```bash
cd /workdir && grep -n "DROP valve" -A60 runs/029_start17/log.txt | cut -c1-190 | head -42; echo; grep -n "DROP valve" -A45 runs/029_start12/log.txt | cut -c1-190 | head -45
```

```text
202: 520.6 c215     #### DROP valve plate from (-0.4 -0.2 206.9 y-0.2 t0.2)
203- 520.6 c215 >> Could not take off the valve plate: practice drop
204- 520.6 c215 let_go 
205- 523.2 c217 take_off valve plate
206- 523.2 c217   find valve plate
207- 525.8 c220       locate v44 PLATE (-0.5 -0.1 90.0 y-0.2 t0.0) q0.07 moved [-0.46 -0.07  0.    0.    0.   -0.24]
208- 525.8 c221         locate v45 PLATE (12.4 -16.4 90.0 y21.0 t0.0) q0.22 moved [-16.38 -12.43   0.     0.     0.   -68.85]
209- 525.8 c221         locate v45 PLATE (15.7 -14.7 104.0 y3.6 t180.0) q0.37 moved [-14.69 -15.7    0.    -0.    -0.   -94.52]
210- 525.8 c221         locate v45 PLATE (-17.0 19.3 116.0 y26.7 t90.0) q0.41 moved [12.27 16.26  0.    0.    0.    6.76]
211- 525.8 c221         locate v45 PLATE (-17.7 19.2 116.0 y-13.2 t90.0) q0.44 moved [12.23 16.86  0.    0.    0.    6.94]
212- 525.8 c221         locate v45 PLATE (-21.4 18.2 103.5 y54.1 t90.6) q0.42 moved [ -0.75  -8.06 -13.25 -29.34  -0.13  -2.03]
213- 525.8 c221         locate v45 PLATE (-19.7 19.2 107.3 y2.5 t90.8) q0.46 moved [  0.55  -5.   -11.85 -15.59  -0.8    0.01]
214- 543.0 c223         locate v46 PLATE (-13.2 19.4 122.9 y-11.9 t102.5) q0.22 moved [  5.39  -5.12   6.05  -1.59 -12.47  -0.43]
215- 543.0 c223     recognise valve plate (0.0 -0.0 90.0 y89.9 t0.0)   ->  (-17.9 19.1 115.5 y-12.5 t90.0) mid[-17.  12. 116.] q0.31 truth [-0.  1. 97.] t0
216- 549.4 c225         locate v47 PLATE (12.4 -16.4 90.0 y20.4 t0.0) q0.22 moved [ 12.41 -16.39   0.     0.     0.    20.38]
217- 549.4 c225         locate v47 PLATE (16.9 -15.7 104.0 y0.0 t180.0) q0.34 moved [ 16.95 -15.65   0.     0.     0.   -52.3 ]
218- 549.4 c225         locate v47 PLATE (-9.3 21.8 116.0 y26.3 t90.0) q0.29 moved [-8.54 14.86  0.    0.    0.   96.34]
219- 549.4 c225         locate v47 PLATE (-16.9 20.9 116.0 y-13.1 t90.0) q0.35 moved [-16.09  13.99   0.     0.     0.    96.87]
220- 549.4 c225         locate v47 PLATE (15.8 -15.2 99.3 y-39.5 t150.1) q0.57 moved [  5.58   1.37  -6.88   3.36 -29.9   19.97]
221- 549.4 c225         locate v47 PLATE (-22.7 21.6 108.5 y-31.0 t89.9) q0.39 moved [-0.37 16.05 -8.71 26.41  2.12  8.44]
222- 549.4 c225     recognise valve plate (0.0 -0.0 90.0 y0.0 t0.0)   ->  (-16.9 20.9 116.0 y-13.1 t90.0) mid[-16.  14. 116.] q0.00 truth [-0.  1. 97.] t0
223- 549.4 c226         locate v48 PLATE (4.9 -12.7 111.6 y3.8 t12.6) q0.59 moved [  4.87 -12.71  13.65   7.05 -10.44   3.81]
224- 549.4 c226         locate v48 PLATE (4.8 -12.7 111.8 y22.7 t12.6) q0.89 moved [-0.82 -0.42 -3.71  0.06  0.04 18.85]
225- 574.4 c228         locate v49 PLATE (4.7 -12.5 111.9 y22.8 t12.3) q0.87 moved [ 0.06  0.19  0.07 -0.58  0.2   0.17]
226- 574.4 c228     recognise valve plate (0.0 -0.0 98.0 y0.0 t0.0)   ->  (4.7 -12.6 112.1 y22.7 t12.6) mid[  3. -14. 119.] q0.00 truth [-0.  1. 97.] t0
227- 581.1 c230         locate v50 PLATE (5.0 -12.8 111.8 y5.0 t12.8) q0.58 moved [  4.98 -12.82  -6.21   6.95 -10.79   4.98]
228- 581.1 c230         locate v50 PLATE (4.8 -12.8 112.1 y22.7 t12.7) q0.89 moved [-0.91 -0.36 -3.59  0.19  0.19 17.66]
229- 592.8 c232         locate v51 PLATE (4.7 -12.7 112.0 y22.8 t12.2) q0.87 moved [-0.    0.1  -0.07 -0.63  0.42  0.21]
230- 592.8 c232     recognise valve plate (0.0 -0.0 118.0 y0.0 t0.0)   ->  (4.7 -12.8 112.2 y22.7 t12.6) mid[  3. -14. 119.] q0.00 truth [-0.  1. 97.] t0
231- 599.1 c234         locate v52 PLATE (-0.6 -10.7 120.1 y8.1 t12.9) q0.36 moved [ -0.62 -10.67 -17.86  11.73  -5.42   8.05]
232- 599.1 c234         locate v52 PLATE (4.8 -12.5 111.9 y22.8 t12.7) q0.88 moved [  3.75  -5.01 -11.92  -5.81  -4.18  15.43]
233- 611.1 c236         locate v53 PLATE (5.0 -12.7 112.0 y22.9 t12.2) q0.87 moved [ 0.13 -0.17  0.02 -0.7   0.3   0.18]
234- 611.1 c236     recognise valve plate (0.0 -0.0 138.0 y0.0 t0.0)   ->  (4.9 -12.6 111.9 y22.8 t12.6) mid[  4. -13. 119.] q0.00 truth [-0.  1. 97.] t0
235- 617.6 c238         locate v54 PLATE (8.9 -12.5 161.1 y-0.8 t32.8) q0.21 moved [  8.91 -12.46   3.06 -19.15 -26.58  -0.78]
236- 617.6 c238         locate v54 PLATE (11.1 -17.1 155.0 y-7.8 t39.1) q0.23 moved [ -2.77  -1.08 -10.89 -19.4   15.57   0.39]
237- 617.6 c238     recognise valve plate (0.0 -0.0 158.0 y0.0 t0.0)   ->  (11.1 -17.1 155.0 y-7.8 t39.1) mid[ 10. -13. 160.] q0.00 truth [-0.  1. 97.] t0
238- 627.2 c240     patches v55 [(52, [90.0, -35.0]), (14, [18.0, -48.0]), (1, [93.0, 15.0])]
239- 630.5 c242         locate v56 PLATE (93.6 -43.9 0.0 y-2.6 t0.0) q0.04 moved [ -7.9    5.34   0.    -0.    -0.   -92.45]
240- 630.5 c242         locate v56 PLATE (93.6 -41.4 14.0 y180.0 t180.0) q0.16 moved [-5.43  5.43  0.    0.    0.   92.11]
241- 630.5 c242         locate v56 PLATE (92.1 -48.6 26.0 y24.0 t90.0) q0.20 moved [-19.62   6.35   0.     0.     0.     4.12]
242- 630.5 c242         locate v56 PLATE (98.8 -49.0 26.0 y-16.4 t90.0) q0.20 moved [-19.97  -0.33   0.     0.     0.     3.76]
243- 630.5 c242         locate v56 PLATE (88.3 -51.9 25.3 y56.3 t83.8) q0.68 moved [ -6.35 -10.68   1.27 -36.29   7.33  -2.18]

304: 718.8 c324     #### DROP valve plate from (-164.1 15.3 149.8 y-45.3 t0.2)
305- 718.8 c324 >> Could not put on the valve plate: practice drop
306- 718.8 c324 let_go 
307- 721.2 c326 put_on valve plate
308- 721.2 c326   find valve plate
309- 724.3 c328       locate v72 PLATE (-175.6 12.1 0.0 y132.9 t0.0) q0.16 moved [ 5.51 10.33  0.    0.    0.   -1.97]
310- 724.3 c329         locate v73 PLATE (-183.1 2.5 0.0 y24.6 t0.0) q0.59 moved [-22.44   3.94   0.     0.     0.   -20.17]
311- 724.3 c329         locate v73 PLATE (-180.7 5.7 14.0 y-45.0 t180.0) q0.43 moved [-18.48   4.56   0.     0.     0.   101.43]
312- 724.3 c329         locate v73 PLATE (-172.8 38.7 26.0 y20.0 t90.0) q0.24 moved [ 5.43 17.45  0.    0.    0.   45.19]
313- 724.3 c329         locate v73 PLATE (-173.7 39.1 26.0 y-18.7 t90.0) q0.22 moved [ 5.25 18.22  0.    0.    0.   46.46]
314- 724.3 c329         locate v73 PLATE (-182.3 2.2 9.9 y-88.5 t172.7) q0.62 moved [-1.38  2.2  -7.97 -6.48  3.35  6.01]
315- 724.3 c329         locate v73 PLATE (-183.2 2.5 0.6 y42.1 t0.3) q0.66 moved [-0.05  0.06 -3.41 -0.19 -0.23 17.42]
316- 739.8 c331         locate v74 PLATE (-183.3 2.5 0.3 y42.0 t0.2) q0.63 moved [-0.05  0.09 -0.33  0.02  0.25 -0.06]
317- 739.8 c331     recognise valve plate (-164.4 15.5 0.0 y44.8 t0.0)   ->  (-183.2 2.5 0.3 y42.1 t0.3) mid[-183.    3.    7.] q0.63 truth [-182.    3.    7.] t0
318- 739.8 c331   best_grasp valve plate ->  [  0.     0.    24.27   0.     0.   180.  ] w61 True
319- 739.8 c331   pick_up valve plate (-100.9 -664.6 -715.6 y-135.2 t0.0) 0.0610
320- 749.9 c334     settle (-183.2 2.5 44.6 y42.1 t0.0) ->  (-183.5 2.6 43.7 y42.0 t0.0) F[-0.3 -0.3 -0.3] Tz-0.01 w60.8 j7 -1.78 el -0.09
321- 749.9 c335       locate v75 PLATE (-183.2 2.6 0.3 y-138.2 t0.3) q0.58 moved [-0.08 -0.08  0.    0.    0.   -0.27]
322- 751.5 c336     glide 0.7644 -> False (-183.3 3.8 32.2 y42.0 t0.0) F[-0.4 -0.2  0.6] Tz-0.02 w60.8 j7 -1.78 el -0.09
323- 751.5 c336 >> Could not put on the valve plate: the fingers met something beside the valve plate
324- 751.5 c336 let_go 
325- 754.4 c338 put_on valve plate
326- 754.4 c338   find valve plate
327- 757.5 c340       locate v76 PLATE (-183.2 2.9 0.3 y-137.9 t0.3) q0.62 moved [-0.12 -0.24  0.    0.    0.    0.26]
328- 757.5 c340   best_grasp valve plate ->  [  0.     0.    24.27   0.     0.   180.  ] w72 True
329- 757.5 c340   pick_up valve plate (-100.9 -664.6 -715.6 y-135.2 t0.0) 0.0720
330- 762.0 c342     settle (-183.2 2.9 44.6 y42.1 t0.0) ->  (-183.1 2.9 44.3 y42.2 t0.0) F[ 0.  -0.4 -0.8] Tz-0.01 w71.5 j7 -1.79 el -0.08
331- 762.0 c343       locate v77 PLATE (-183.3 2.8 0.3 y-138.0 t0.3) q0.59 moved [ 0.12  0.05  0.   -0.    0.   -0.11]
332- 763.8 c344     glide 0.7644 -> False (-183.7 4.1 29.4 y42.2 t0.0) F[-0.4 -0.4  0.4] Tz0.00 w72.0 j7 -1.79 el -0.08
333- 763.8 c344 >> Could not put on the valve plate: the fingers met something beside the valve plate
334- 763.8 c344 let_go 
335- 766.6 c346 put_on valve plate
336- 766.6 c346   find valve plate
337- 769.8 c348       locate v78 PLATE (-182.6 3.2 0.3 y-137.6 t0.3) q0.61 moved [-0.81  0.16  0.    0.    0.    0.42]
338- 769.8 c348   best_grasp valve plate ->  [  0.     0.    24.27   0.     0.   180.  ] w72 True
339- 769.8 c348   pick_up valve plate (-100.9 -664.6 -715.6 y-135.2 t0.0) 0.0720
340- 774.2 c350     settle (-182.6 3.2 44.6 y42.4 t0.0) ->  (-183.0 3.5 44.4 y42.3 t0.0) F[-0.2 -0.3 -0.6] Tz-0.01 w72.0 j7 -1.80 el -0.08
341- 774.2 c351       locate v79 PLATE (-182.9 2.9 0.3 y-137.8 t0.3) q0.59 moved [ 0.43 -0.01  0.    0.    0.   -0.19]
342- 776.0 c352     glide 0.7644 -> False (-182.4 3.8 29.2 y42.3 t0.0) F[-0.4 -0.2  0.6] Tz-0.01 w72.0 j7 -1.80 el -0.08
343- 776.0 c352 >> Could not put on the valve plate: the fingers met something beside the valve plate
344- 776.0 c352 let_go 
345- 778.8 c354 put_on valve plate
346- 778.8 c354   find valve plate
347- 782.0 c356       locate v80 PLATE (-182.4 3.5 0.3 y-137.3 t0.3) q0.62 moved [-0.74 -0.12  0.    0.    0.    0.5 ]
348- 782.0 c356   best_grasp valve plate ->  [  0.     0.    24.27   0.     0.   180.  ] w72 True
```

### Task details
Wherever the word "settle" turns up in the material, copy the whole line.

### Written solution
320- 749.9 c334     settle (-183.2 2.5 44.6 y42.1 t0.0) ->  (-183.5 2.6 43.7 y42.0 t0.0) F[-0.3 -0.3 -0.3] Tz-0.01 w60.8 j7 -1.78 el -0.09
330- 762.0 c342     settle (-183.2 2.9 44.6 y42.1 t0.0) ->  (-183.1 2.9 44.3 y42.2 t0.0) F[ 0.  -0.4 -0.8] Tz-0.01 w71.5 j7 -1.79 el -0.08
340- 774.2 c350     settle (-182.6 3.2 44.6 y42.4 t0.0) ->  (-183.0 3.5 44.4 y42.3 t0.0) F[-0.2 -0.3 -0.6] Tz-0.01 w72.0 j7 -1.80 el -0.08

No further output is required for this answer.